«Нет, — отвечал Слепак-старший, непреклонный, как кремень. — Я разорву эту связь сейчас. Если уж рвать, то сразу».
Это бесповоротное решение было именно тем, что предписывает советская система — немедленный и полный разрыв с духовными предателями, желающими покинуть ради Израиля свою Родину. Старый Слепак был не единственным в своем роде — исключительной была лишь суровость его решения и упрямство, с которым он настаивал на своем.
За шесть лет, прошедшие со времени семейного разрыва, Володя Слепак и его сыновья видели старика, которому уже за восемьдесят, всего три раза — во время серьезных болезней, в том числе, во время двух инфарктов. Кто-нибудь из семьи или все вместе ехали на метро и затем автобусом в больницу № 60, обычно называемую больницей старых большевиков и расположенную в месте с соответствующим названием — на Бульваре энтузиастов. Старик радовался встрече с сыном и внуками и обменивался с ними шутками. Но всякий раз следовал неизбежный вопрос: «Вы изменили свое решение?»
— Нет, — отвечал Володя.
— В таком случае уходите и больше не приходите, — приказывал старик.
Родственники рассказывали Володе, что его отец несколько раз ходил в Главное управление КГБ на площади Дзержинского, требуя, чтобы Володе и его семье не давали разрешения на выезд в Израиль.
«Он был там, — с грустью сообщил мне Володя, — но о чем он с ними говорил, можно только предполагать. Я однажды спросил его об этом, но он отказался вообще говорить на эту тему. Он лишь сказал мне:
«Уходи и не возвращайся, пока не изменишь решения».
Оба Слепака, отец и сын, — значительно более цельные люди, чем большинство евреев, с которыми я встречался. Многих из них терзали те же противоречивые чувства, что Марка и его жену Таню. Среди уезжающих евреев, даже среди активистов, я встречал таких, которых при приближении рокового момента отъезда обуревали, двойственные чувства к России. Их вдруг охватывало импульсивное желание задержаться, оглянуться назад, своеобразное стремление оттянуть момент разрыва, чувство печали, смешанной с гордостью тем, что, в конце концов, они добились того, за что так долго боролись.

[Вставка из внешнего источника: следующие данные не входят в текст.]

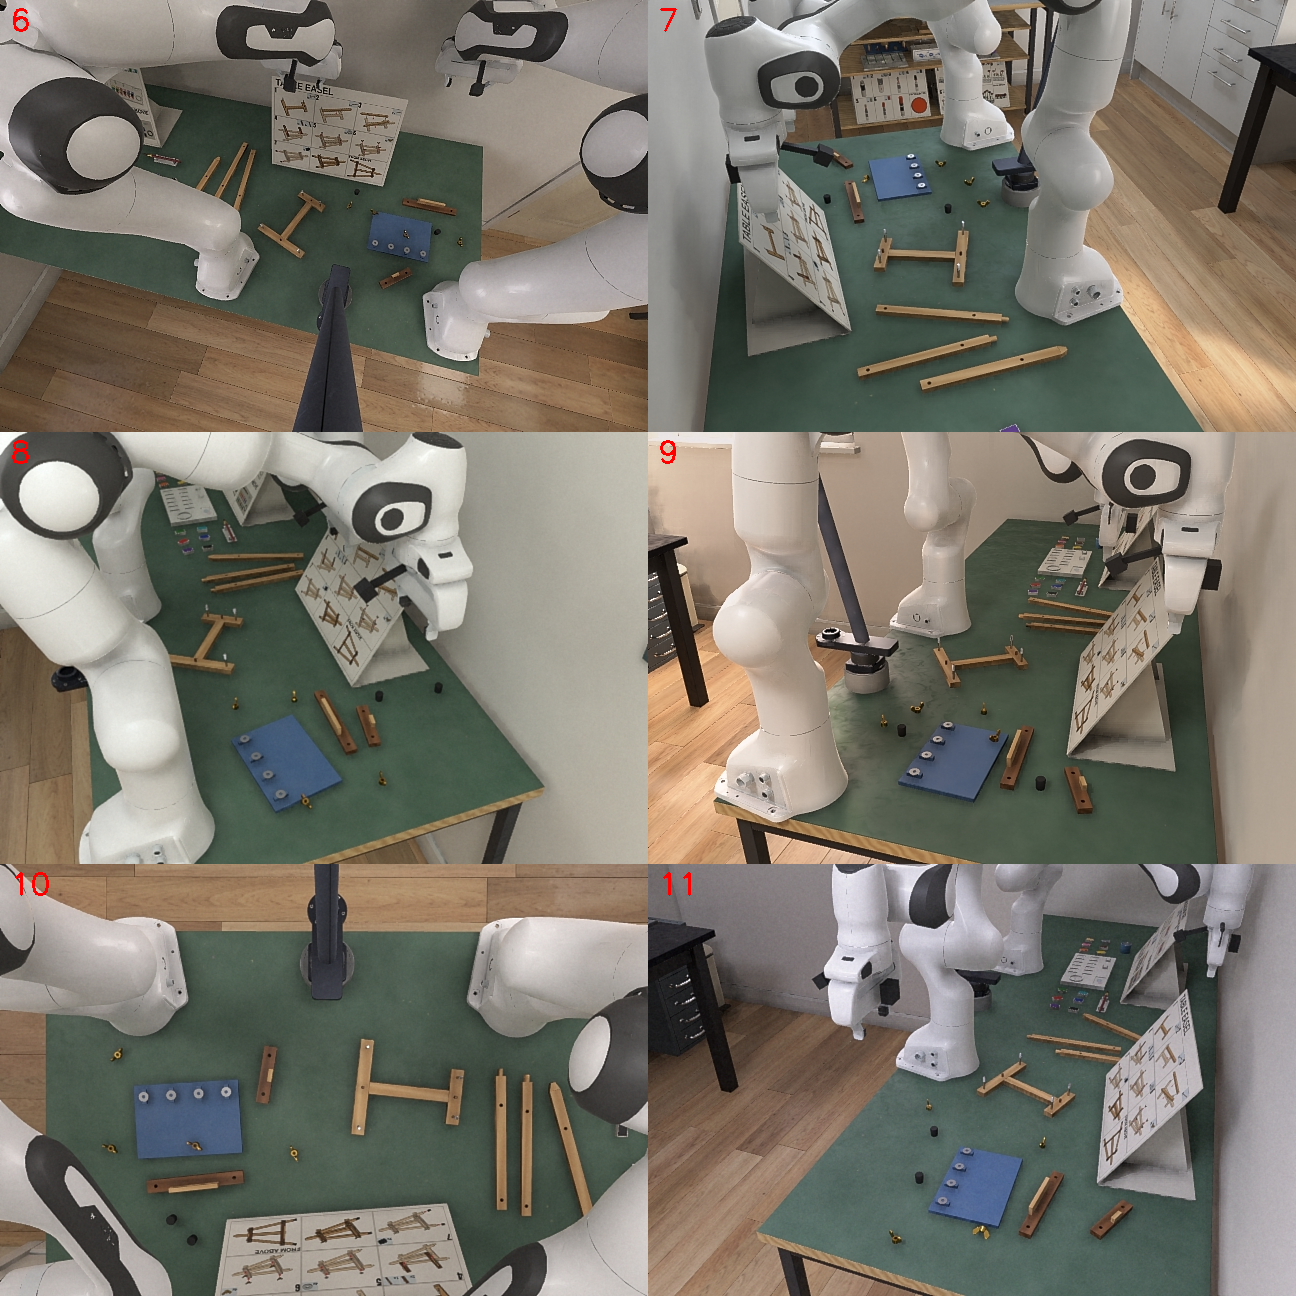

«Я еще не готов к отъезду — у меня не хватает времени», — эту фразу я многократно слышал от людей, получивших разрешение на выезд. В некотором смысле, буквально, это было верно, так как власти обычно давали на сборы всего неделю, а иногда четыре или пять жалких дней, чтобы провернуть кучу бюрократических формальностей: сдать квартиру, получить и заверить бесчисленные документы, выписаться в паспортном столе милиции, окончательно расплатиться за коммунальные услуги, сдать багаж и пройти его проверку на таможне, уплатить по 900 рублей за выездные визы. Однако верно и то, что эти люди и морально не были готовы к тому, чтобы полностью оторвать себя от прошлого. Они могли отвергать советскую жизнь и чувствовать себя отвергнутыми ею, но не были подготовлены к отъезду навсегда. Нина Воронель, женщина средних лет, детское лицо и большие пытливые глаза которой никак не говорили о том, что она пишет одноактные пьесы в стиле Бекета, проникнутые мрачной безвыходностью, призналась мне, что почувствовала облегчение, когда им в первый раз было отказано в разрешении на выезд. Вначале я не мог этому поверить, так как знал, какой ужас в нее вселяли бесконечные допросы и угрозы, которым подвергался в КГБ ее муж, Александр Воронель, подтянутый, худощавый, со стрижкой ежиком, физик-атомник, лидер еврейских ученых-диссидентов. Она была смертельно напугана, когда ему однажды пришлось некоторое время скрываться, а за ней беспрестанно ходили агенты КГБ. «Да, — говорила она, — я не была готова к отъезду. Все мои друзья были здесь. Это был мой мир, и я не хотела оставлять его. Я, бывало, бродила по улицам вблизи площади Пушкина, думая: «Я никогда больше не увижу этих мест». Особенно осенью, когда падали листья, я отправлялась в мои излюбленные места в лесу и думала, думала о том, как мне их будет недоставать».